I teach a free yoga class for cancer survivors on Saturday morning. It is so humbling and I feel so honored to be able to teach this class. In my class I have my students close their eyes and acknowledge what they are thinking and feeling, but without judgement, just to simply be. This is not an easy thing to do, a specially when you fight cancer or any other disease or ailment. We tend to judge our bodies, why they are sick or hurting, why can’t our bodies just be healthy and without pain…… But does judging our bodies, our thoughts, ourselves, and others really serve us? Does it make life better and easier?
How do we judge ourselves and others
Do you ever realize when you judge yourselves and others? For most of us it is so ingrained in us that we don’t even notice. When you look in the mirror, what do you think? Do you only see the positive, which technically is a judgment as well, or do you see the negative. Todays post is about negative judgement, which is more hurtful to ourselves and others. So what do you see when you look in the mirror, and what do you think? Do you see you “ugly” stretch marks on your belly as a woman after you had children, or do you see a beautiful stomach that endured growing a baby. Do you see the wrinkles in your face or do you notice your beautiful eyes or smile. When I stand naked in front of the mirror, the first thing I notice are the scars on my chest where my breast used the be. It took time to learn to love my new body and embrace it, but now when I see those scars they remind me of the fight I fought and the things I overcame. They make me feel beautiful and strong. It was not an easy journey, do I still judge myself from time to time? yes, it has been ingrained in me from a young age, but what do I do to break the bad habit? For every negative or judgmental thought about myself, I think of 3 positive ones. It becomes even more profound when you write them down. There is such power in writing something down.
And how do we judge other, and why do we judge others. A lot of that comes from how we are socially conditioned. What we learned about what is socially accepted or not. When you think of a homeless person in shaggy cloths on the side of the road, what is the first thing you think about? Is it a negative thought, are you negatively judging that person? But do you know that persons story? Do you know how this person got into this situation? Maybe this person thought cancer, lost his job and ran out of TDI, but couldn’t find a new job because they were still on treatment. Maybe this person went to fight for this country and suffers from severe PTSD and doesn’t know how to handle it and never has been able to find the right help. But do we think about the possibilities of their struggles or do we think right away that they are dirty and lazy.
What about those pictures you see on Facebook about people in walmart and how they are dressed. Do you judge the way they look and what they wear, and why, is it because you were taught that wearing something like that is socially unaccepted. Maybe they were taught to be themselves and feel comfortable in their skin no matter what you wear. And the list goes on. There are so many ways we judge people, not just of how they look, what they do, or not do, or the way they talk. How can we break free from this, how can we change our thoughts. Same as with breaking the cycle of judging ourselves. When you have a judgmental or negative thought about someone else, think of 3 positive ones. It’s important that we learn to break this cycle. Will you never judge again? Probably not, but you will become more aware and be able to catch yourself.

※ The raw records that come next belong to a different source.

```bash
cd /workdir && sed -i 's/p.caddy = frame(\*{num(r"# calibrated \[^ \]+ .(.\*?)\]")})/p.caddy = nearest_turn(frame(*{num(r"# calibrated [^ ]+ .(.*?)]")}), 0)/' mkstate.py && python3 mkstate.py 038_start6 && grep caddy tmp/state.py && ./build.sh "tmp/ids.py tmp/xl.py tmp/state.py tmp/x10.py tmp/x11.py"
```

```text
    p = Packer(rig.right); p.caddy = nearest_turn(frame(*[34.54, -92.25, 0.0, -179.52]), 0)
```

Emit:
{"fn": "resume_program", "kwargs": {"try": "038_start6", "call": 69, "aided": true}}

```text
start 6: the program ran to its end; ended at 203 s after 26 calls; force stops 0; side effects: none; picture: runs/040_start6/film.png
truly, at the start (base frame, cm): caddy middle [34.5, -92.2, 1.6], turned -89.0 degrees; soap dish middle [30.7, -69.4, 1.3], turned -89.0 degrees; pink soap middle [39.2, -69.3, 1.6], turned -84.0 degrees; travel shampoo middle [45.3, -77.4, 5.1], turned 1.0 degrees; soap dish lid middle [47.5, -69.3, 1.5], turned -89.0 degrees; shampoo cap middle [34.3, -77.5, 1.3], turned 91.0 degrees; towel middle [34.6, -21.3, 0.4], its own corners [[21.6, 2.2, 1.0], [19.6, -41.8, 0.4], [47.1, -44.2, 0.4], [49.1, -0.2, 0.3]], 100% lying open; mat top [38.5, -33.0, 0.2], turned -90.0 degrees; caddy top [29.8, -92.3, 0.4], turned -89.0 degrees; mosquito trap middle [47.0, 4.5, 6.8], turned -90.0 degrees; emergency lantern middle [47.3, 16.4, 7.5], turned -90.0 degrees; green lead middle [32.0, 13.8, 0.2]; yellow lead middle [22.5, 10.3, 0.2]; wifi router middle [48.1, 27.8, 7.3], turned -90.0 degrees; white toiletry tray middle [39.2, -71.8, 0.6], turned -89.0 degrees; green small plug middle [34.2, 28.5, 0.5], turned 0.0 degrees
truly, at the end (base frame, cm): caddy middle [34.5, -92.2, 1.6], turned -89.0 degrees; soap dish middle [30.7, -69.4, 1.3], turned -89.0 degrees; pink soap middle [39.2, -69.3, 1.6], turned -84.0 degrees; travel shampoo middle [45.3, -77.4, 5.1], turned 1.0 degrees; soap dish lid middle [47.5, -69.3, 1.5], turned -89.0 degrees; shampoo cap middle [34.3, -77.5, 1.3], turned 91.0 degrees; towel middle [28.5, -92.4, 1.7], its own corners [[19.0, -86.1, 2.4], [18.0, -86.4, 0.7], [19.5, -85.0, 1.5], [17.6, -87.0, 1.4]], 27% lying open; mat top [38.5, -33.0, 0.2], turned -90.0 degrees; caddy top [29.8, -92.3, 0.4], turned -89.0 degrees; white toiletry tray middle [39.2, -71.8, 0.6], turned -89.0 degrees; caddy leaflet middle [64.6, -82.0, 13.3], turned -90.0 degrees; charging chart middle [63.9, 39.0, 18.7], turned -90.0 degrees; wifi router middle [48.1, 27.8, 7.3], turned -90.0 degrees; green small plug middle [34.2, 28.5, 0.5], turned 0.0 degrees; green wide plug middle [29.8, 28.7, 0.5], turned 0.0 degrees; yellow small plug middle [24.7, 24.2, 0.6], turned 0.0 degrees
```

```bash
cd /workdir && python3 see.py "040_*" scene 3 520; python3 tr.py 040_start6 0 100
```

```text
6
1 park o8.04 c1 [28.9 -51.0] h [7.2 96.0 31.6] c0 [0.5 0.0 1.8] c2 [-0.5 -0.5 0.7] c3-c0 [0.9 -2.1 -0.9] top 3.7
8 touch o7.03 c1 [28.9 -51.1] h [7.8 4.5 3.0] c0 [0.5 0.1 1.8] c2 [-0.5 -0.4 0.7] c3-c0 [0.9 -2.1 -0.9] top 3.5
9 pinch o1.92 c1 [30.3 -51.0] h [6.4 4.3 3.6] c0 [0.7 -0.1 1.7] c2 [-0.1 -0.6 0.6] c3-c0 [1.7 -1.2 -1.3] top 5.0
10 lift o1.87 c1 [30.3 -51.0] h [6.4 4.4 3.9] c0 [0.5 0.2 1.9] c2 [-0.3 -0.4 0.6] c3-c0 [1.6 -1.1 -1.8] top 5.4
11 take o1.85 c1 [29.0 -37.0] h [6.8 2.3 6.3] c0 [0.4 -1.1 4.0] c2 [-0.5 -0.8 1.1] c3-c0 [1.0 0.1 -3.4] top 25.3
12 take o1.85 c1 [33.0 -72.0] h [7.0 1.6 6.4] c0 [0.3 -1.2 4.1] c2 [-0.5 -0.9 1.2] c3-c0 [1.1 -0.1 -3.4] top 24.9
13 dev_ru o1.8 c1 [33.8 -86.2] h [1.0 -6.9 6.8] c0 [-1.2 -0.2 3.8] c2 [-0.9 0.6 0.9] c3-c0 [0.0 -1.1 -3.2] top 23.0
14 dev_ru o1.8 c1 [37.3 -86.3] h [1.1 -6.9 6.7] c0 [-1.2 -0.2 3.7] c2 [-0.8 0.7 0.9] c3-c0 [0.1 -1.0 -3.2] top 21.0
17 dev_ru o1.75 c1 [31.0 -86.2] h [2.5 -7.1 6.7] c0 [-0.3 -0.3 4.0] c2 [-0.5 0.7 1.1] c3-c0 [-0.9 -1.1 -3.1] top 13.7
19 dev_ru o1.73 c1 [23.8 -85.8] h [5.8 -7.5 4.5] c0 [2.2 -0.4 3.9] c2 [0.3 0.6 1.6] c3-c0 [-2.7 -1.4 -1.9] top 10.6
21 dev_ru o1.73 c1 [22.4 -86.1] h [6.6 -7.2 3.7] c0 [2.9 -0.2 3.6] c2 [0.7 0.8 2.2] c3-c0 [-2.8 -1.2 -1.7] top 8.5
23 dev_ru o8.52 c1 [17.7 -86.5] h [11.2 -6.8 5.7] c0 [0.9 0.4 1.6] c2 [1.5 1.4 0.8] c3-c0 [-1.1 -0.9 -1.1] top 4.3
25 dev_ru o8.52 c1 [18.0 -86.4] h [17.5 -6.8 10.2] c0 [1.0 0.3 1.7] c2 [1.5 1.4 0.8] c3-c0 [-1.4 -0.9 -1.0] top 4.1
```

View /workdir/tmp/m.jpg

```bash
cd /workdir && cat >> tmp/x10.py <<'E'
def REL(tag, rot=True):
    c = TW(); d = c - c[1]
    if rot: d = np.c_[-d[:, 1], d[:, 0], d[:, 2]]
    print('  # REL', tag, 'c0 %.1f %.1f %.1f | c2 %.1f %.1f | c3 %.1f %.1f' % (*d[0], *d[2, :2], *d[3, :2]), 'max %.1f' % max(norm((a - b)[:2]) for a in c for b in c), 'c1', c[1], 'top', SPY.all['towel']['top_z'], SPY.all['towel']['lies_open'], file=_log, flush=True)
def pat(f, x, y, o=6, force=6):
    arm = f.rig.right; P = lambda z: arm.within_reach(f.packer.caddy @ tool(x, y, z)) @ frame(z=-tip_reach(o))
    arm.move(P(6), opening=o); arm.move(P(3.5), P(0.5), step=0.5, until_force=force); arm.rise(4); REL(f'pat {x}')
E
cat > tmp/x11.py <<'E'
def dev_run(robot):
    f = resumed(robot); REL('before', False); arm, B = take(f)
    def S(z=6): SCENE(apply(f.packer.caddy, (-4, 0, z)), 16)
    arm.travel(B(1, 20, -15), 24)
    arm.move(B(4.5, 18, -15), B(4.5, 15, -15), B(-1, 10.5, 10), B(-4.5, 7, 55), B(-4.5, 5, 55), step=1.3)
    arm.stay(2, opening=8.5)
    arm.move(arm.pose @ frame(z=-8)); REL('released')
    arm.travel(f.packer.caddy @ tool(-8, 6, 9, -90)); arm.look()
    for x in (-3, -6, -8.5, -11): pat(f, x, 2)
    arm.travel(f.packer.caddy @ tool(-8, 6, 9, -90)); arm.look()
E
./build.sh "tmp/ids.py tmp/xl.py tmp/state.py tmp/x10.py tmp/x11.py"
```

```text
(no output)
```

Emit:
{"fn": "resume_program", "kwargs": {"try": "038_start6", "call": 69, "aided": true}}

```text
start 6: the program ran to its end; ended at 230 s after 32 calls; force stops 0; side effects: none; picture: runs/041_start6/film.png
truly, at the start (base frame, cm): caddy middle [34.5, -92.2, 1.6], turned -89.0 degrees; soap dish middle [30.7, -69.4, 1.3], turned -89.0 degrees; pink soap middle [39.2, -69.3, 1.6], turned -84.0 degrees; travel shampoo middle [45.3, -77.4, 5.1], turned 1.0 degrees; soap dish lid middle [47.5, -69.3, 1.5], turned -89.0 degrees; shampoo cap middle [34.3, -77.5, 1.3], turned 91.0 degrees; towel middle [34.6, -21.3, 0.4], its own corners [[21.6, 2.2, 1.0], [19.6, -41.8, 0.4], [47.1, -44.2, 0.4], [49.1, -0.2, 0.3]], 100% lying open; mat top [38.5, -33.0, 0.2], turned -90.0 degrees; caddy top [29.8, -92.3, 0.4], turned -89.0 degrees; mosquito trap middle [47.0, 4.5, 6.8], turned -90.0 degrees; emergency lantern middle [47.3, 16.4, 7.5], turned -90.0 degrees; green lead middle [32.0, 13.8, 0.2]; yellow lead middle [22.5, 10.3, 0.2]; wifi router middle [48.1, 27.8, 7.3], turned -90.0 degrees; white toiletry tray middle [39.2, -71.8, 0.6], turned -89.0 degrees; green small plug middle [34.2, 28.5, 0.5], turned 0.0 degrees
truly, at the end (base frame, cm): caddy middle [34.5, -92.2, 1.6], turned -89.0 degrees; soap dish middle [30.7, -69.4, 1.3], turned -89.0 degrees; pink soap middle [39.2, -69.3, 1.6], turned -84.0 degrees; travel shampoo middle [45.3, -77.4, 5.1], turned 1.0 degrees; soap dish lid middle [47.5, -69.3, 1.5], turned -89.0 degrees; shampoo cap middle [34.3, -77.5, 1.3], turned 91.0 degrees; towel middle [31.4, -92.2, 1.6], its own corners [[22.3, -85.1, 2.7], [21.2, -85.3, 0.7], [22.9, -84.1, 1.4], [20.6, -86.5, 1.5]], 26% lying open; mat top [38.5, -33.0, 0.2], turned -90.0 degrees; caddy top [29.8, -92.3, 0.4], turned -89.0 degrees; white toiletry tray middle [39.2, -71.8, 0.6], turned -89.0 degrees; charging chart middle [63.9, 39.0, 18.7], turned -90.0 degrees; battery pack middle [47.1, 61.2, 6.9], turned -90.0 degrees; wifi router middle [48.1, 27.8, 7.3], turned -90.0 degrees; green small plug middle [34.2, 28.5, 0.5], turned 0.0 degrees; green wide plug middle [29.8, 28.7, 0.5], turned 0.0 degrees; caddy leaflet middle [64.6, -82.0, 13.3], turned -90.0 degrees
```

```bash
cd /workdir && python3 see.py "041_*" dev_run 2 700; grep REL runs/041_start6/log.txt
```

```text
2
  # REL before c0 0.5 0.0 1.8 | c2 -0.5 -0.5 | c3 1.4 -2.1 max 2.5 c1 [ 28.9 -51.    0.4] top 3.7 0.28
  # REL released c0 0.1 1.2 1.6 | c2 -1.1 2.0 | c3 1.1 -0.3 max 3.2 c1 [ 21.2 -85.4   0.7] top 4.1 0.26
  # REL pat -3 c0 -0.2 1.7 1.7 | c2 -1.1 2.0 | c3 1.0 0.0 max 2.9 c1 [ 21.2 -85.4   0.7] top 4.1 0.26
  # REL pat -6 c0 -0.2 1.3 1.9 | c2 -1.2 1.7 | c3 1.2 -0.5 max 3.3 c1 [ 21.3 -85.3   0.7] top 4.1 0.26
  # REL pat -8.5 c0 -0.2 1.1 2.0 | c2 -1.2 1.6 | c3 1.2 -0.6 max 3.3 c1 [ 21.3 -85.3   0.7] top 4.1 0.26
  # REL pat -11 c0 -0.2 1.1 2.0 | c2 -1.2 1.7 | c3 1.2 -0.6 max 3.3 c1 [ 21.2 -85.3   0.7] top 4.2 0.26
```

Can we judge and not let it influence us
Ok so can we have a first impression, meaning negative thought or judgment about an other person, and not let it influence the relationship? That is a hard one, I think in some way it will influence the relationship, but the relationship doesn’t have to end negative or be negative. Have you ever been in a situation that you met someone new and your first thought was something negative and judgemental, but in the end you became good friends? What happened to that judgment and negative thought. Did you learn to see that person from a place of love and not fear. BTW, that’s what our judgements come from, when we judge something it’s from a place of fear, we fear people who are different, or we don’t understand etc. So can you shift it around and learn to come from a place of love, admire the things that are different in the other person.
I recently met someone, and yes my first thought was not very nice, I thought she was a little stuck up, but I left myself open to get to know her, guess what, she’s such a wonderful person with such a beautiful soul and heart. Do I still think she’s stuck up? no! But why did I think that at first? First of all she’s from a different culture than me, but also she is confident and comfortable with who she is. When people are like that, and we feel a little bit more vulnerable, we might see that as a threat. A lot of time we criticize something in others that we struggle with within ourselves. I judged, because I would love to be always that confident and comfortable with myself. But guess what, she doesn’t always feel like that either.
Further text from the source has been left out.